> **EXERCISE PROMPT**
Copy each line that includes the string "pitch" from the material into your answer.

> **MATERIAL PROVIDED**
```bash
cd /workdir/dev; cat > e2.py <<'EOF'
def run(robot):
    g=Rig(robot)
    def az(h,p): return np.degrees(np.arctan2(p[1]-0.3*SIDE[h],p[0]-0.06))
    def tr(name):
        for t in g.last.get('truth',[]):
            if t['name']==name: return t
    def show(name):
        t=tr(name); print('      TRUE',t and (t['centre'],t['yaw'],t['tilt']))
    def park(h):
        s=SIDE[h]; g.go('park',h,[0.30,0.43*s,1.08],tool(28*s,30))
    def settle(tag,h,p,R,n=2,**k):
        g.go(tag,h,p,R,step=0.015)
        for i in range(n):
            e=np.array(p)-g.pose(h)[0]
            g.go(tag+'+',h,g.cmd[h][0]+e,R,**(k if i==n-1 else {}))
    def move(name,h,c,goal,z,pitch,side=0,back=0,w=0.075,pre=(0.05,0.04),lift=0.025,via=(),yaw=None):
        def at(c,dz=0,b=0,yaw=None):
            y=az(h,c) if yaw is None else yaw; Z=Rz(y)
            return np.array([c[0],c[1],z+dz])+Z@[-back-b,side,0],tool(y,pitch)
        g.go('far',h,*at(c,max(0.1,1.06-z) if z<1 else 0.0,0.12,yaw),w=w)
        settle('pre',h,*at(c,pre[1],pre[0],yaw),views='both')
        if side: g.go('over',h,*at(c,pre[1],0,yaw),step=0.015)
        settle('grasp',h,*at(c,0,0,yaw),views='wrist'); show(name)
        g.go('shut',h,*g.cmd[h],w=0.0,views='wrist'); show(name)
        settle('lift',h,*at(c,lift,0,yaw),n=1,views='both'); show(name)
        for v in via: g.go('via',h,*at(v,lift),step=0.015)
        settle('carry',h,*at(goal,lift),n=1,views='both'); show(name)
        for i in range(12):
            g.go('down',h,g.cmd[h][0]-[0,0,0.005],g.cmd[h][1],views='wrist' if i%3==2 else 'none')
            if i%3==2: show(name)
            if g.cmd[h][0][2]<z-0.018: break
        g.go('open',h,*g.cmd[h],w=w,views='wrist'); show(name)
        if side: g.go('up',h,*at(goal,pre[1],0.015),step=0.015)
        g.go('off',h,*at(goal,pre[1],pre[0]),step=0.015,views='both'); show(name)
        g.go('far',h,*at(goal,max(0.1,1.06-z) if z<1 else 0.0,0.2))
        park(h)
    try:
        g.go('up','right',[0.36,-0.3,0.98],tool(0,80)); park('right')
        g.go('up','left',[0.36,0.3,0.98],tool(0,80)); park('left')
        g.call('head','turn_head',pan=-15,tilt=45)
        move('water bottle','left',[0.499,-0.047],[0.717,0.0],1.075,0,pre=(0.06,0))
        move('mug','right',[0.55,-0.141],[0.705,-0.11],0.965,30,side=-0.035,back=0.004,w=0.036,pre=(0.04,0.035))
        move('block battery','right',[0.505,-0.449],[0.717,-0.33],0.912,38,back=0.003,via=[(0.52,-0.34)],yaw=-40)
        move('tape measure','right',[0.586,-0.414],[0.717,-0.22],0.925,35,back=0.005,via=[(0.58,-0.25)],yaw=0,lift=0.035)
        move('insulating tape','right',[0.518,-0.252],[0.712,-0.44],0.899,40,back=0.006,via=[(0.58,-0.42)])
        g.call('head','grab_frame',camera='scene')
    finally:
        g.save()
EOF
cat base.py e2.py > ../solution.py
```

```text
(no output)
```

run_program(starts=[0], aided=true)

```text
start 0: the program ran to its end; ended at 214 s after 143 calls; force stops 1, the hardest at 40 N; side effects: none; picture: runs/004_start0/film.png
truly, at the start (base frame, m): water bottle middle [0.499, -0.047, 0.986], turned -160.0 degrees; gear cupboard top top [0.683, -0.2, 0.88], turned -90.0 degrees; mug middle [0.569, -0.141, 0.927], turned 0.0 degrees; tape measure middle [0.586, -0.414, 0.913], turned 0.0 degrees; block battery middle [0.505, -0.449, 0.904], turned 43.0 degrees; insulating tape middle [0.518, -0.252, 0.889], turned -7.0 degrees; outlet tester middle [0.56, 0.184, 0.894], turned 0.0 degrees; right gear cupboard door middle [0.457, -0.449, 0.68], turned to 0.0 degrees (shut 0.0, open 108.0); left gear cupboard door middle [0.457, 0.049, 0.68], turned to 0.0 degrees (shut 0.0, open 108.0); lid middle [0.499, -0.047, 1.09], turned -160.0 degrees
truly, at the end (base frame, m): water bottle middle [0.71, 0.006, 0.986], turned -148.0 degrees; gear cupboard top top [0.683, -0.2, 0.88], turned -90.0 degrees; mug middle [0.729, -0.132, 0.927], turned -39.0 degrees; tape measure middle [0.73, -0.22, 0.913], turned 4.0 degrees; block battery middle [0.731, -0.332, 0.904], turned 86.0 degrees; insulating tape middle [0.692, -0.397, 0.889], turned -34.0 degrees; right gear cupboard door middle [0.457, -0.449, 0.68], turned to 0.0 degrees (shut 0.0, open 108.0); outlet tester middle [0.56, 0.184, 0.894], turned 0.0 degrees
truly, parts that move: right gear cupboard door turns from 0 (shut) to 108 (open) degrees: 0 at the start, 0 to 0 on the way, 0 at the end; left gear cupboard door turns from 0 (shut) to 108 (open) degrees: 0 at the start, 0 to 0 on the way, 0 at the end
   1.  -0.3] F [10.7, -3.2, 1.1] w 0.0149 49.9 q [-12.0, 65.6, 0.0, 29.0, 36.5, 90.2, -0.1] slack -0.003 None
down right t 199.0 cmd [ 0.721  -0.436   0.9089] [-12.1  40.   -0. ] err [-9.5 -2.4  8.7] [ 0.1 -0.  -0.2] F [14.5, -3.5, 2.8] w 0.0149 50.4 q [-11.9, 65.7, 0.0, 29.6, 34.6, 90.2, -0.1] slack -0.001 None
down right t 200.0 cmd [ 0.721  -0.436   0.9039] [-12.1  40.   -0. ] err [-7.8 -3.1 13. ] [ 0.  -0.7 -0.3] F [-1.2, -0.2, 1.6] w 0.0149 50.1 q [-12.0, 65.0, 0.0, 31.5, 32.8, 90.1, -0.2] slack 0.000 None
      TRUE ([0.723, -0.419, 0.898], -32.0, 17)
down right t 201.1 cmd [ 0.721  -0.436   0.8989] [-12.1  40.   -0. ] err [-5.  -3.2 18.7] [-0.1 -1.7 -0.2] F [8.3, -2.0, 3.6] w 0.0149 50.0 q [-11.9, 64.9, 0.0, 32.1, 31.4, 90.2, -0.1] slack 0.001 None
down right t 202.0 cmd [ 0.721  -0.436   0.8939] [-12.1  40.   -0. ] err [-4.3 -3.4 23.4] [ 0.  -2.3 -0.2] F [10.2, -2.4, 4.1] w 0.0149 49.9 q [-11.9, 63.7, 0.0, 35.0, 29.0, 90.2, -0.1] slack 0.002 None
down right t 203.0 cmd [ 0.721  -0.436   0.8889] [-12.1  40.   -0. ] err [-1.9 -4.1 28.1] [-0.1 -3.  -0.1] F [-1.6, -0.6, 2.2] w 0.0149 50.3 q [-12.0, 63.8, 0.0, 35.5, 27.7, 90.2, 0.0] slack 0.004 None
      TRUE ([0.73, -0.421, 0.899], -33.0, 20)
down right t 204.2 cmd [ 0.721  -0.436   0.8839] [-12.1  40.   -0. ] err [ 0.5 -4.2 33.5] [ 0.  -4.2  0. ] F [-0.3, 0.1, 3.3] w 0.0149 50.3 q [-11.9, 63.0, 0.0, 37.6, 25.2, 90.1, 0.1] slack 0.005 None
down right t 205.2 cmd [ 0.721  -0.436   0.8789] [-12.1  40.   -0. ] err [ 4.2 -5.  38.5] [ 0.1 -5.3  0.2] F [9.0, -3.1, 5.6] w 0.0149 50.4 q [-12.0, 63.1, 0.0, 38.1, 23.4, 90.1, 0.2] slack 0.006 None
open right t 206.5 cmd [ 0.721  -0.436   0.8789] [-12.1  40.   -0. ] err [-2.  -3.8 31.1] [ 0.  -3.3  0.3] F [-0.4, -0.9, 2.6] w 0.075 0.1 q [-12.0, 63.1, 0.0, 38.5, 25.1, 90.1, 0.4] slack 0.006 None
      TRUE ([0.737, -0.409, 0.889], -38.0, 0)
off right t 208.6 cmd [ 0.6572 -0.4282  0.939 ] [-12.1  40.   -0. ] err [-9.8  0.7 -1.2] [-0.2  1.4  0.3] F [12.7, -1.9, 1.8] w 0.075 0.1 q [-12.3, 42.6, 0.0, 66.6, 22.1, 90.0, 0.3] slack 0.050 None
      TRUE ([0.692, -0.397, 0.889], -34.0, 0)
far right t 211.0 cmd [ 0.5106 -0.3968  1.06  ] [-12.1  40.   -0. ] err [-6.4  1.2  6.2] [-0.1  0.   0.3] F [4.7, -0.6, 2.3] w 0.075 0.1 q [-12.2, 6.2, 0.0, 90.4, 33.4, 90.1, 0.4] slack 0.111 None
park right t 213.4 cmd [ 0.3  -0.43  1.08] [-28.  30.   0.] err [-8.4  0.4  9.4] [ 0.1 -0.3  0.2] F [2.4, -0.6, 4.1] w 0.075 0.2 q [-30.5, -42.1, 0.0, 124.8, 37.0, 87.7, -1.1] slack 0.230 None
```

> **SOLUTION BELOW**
    def move(name,h,c,goal,z,pitch,side=0,back=0,w=0.075,pre=(0.05,0.04),lift=0.025,via=(),yaw=None):
            return np.array([c[0],c[1],z+dz])+Z@[-back-b,side,0],tool(y,pitch)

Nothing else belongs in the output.